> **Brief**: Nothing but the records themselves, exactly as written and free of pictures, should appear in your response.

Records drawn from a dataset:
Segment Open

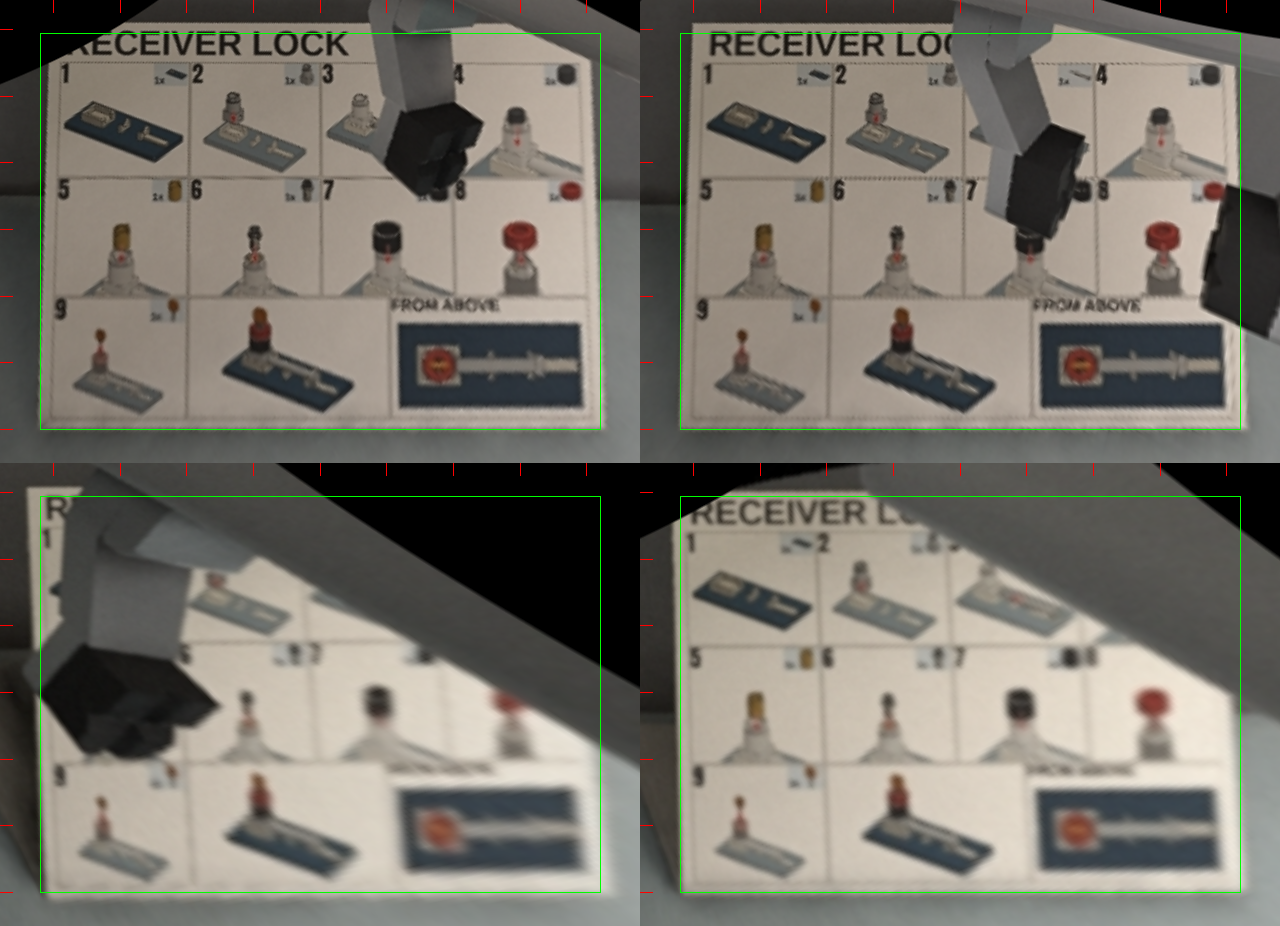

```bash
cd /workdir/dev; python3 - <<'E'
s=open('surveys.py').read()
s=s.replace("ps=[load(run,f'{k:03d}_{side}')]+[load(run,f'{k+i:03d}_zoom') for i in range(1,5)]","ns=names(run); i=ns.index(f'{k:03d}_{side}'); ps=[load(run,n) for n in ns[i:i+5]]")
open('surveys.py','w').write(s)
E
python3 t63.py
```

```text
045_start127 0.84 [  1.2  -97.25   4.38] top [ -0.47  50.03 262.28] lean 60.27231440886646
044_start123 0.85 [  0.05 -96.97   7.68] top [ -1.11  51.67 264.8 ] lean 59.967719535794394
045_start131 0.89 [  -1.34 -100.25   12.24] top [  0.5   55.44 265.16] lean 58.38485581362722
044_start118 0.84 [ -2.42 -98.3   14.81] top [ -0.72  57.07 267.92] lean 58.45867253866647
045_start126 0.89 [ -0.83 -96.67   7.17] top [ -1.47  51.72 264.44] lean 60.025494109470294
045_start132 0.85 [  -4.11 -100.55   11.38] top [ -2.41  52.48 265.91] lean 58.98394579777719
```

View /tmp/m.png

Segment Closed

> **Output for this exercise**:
```bash
cd /workdir/dev; python3 - <<'E'
s=open('surveys.py').read()
s=s.replace("ps=[load(run,f'{k:03d}_{side}')]+[load(run,f'{k+i:03d}_zoom') for i in range(1,5)]","ns=names(run); i=ns.index(f'{k:03d}_{side}'); ps=[load(run,n) for n in ns[i:i+5]]")
open('surveys.py','w').write(s)
E
python3 t63.py
```

```text
045_start127 0.84 [  1.2  -97.25   4.38] top [ -0.47  50.03 262.28] lean 60.27231440886646
044_start123 0.85 [  0.05 -96.97   7.68] top [ -1.11  51.67 264.8 ] lean 59.967719535794394
045_start131 0.89 [  -1.34 -100.25   12.24] top [  0.5   55.44 265.16] lean 58.38485581362722
044_start118 0.84 [ -2.42 -98.3   14.81] top [ -0.72  57.07 267.92] lean 58.45867253866647
045_start126 0.89 [ -0.83 -96.67   7.17] top [ -1.47  51.72 264.44] lean 60.025494109470294
045_start132 0.85 [  -4.11 -100.55   11.38] top [ -2.41  52.48 265.91] lean 58.98394579777719
```

View /tmp/m.png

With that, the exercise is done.